比較例3の燃料電池と、実施例4の燃料電池とを比較すると、比較例3の燃料電池と実施例4の燃料電池とで、明らかに発電性能と燃料利用率に差が見られる。実施例4の燃料電池において、アノード触媒層の第1領域に非担持触媒を含ませ、アノード触媒粒子の充填密度を向上させたことによる効果が顕著に現れている。
比較例2の燃料電池においては、実施例4の燃料電池と同等の燃料利用率が得られているものの、発電電圧は実施例1〜4の燃料電池に比べて低くなっている。このような結果が得られたのは、実施例1〜4の燃料電池では、アノード触媒層の燃料流路の上流側から下流側に向かってアノード触媒粒子の充填密度を低下させることで、アノード触媒層全体における燃料の拡散性が最適化され、よって、濃度過電圧が低減したためであると考えられる。
以上のように、上記アノード触媒層を含む燃料電池は、従来の燃料電池に比べて、高い発電性能と燃料利用率を得ることができ、ひいては高いエネルギー変換効率を得ることができる。
上記直接酸化型燃料電池は、例えば、ノート型パーソナルコンピュータ、携帯電話、携帯情報端末(PDA)などの携帯用小型電子機器における電源として有用である。また、上記直接酸化型燃料電池は、電動スクータ用電源などの用途にも応用することができる。
10 燃料電池
11 電解質膜
12、32 アノード触媒層
13 カソード触媒層
14 アノード撥水層
15 アノード多孔質基材
16 アノード拡散層
17 アノード側セパレータ
18 カソード撥水層
19 カソード多孔質基材
20 カソード拡散層
21 カソード側セパレータ
22 燃料流路
23、31 アノード
24 酸化剤流路
25 カソード
26、27 ガスケット
28 端板
33 第1領域
34 第2領域
35 第3領域
36 燃料入口
37 燃料出口
70 スプレー式塗布装置
71 タンク
72 インク
73 スプレーガン
74 撹拌機
75 開閉バルブ
76 ガス圧力調整器
77 ガス流量調整器
78 アクチュエータ
79、80 マスキング
81 ヒータ

Claims (17)

  1. アノードと、カソードと、前記アノードと前記カソードとの間に配置された電解質膜とを含む膜−電極接合体、前記アノードに接するアノード側セパレータ、および前記カソードに接するカソード側セパレータを備える少なくとも1つの単位セルを有し、
    前記アノード側セパレータは、前記アノードに燃料を供給するための燃料流路を有し、
    前記カソード側セパレータは、前記カソードに酸化剤を供給するための酸化剤流路を有し、
    前記アノードは、前記電解質膜に接するアノード触媒層、および前記アノード側セパレータに接するアノード拡散層を含み、
    前記アノード触媒層は、アノード触媒粒子と高分子電解質を含んでおり、
    前記アノード触媒粒子の充填密度が、前記アノード触媒層の前記燃料流路の下流側よりも上流側で大きい、直接酸化型燃料電池。

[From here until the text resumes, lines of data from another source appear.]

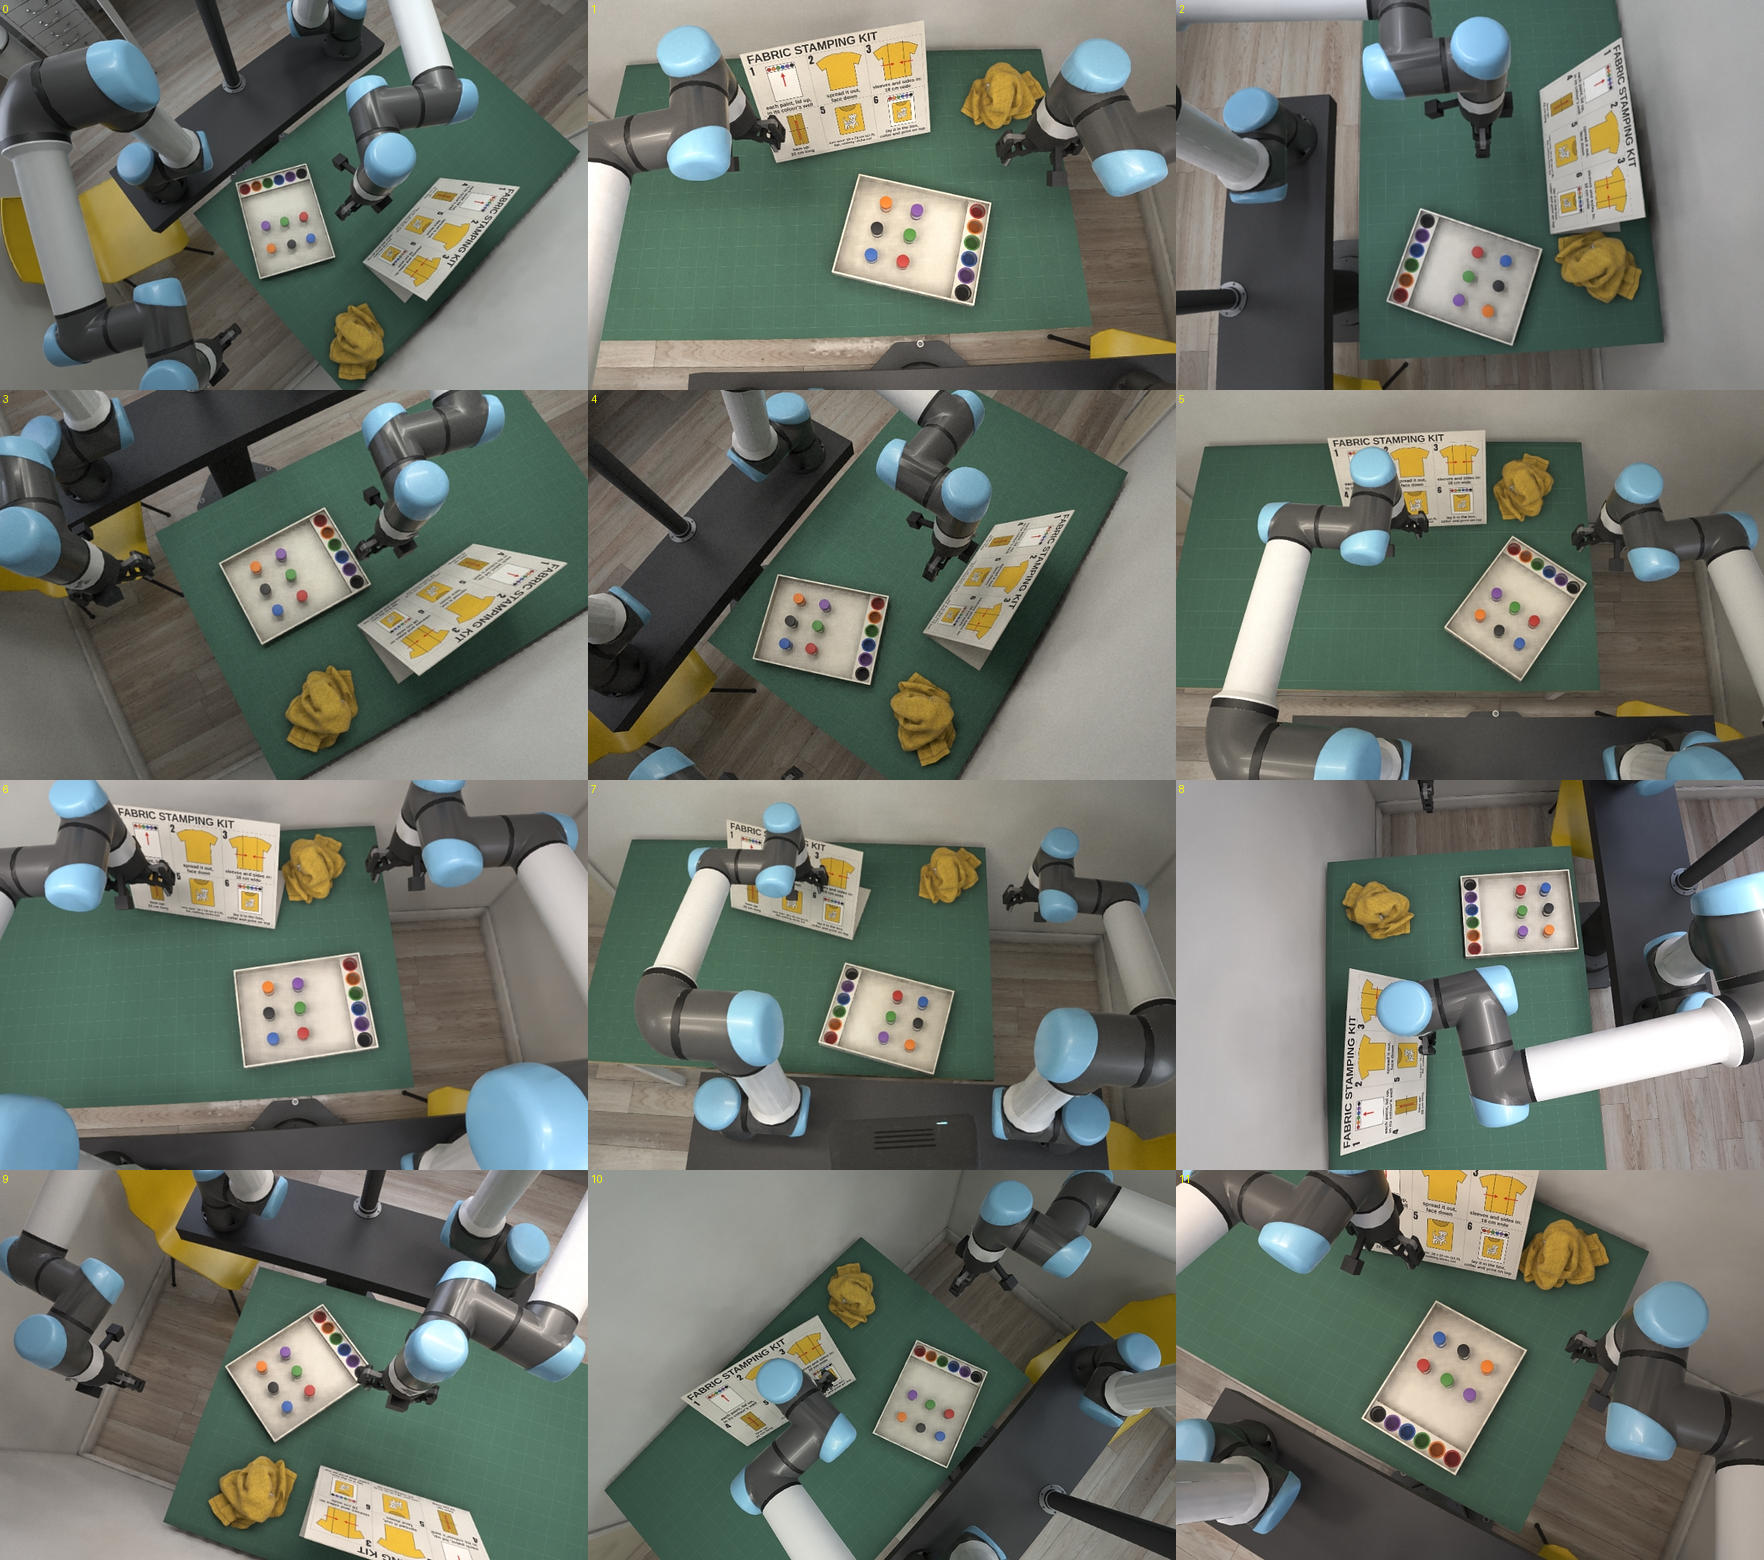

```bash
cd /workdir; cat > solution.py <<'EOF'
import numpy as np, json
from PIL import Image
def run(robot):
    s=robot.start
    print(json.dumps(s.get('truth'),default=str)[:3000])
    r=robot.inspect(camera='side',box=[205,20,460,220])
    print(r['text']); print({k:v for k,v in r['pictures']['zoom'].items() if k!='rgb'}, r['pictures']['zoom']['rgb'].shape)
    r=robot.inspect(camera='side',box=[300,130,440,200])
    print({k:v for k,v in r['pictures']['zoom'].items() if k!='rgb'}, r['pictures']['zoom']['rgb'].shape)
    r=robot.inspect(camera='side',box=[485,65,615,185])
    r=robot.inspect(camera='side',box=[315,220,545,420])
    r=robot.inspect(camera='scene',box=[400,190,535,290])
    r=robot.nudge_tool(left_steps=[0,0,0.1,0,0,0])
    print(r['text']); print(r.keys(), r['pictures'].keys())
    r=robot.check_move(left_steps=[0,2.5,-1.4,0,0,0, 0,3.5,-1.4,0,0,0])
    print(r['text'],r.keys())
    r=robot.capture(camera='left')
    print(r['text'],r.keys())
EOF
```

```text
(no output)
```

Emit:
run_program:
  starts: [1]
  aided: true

  2. 前記アノード触媒粒子の充填密度が、前記燃料流路の上流側から下流側に向かって段階的に減少している請求項1に記載の直接酸化型燃料電池。
  3. 前記アノード触媒粒子の充填密度が、前記燃料流路の上流側から下流側に向かって連続的に減少している請求項1に記載の直接酸化型燃料電池。
  4. 前記アノード触媒層の前記燃料流路の上流側に対向する部分に、前記アノード触媒粒子の充填密度が0.5〜2g/cmである高充填密度領域を備える請求項1に記載の直接酸化型燃料電池。
  5. 前記アノード触媒層の、前記燃料流路の上流側の前記燃料流路の全長の1/6〜1/3の長さの部分に対向している領域に、前記高充填密度領域を備える請求項4に記載の直接酸化型燃料電池。
  6. 前記アノード触媒層の前記燃料流路の下流側に対向する部分に、前記アノード触媒粒子の充填密度が0.1〜1g/cmである低充填密度領域を備える請求項1に記載の直接酸化型燃料電池。
  7. 前記アノード触媒層は、導電性炭素材料と前記導電性炭素粒子に担持された前記アノード触媒粒子とを含む触媒担持体、および前記導電性炭素材料に担持されていない前記アノード触媒粒子の少なくとも1種を含む、請求項1に記載の直接酸化型燃料電池。
  8. 前記アノード触媒層は、前記触媒担持体を含み、
    前記触媒担持体における前記アノード触媒粒子の担持率が、前記燃料流路の下流側よりも上流側で高い、請求項7に記載の直接酸化型燃料電池。
  9. 前記アノード触媒層の燃料流路の上流側に対向する部分における前記触媒担持体における前記アノード触媒粒子の担持率が、60〜99%であり、前記アノード触媒層の燃料流路の下流側に対向する部分における前記触媒担持体における前記アノード触媒粒子の担持率が、20〜80%である、請求項8記載の直接酸化型燃料電池。
  10. 前記触媒担持体と前記導電性炭素材料に担持されていないアノード触媒粒子との合計に占める前記導電性炭素材料に担持されていないアノード触媒粒子の質量比率が、前記燃料流路の下流側よりも上流側で大きい、請求項7に記載の直接酸化型燃料電池。
  11. 前記アノード触媒層の前記燃料流路の上流側に対向する部分における前記触媒担持体と前記導電性炭素材料に担持されていないアノード触媒粒子との合計に占める前記導電性炭素材料に担持されていないアノード触媒粒子の質量比率が、5〜99質量%であり、
    前記アノード触媒層の前記燃料流路の下流側に対向する部分における前記触媒担持体と前記導電性炭素材料に担持されていないアノード触媒粒子との合計に占める前記導電性炭素材料に担持されていないアノード触媒粒子の質量比率が、1〜90質量%である、請求項10に記載の直接酸化型燃料電池。
  12. 前記アノード触媒層に含まれる前記導電性炭素粒子の量が、前記アノード触媒層全体にわたって均一である、請求項7に記載の直接酸化型燃料電池。
  13. 前記導電性炭素粒子の平均粒径が、5〜50nmである、請求項7に記載の直接酸化型燃料電池。
  14. 前記アノード触媒粒子が、白金単体および白金合金よりなる群から選択される少なくとも1種を含む、請求項1に記載の直接酸化型燃料電池。
  15. 前記アノード触媒粒子の平均粒径が、1〜20nmである、請求項1に記載の直接酸化型燃料電池。
  16. 前記アノード触媒層の厚さが、前記アノード触媒層全体にわたって、均一である、請求項1に記載の直接酸化型燃料電池。
  17. 前記アノード触媒層の厚さが、20〜100μmである、請求項16に記載の直接酸化型燃料電池。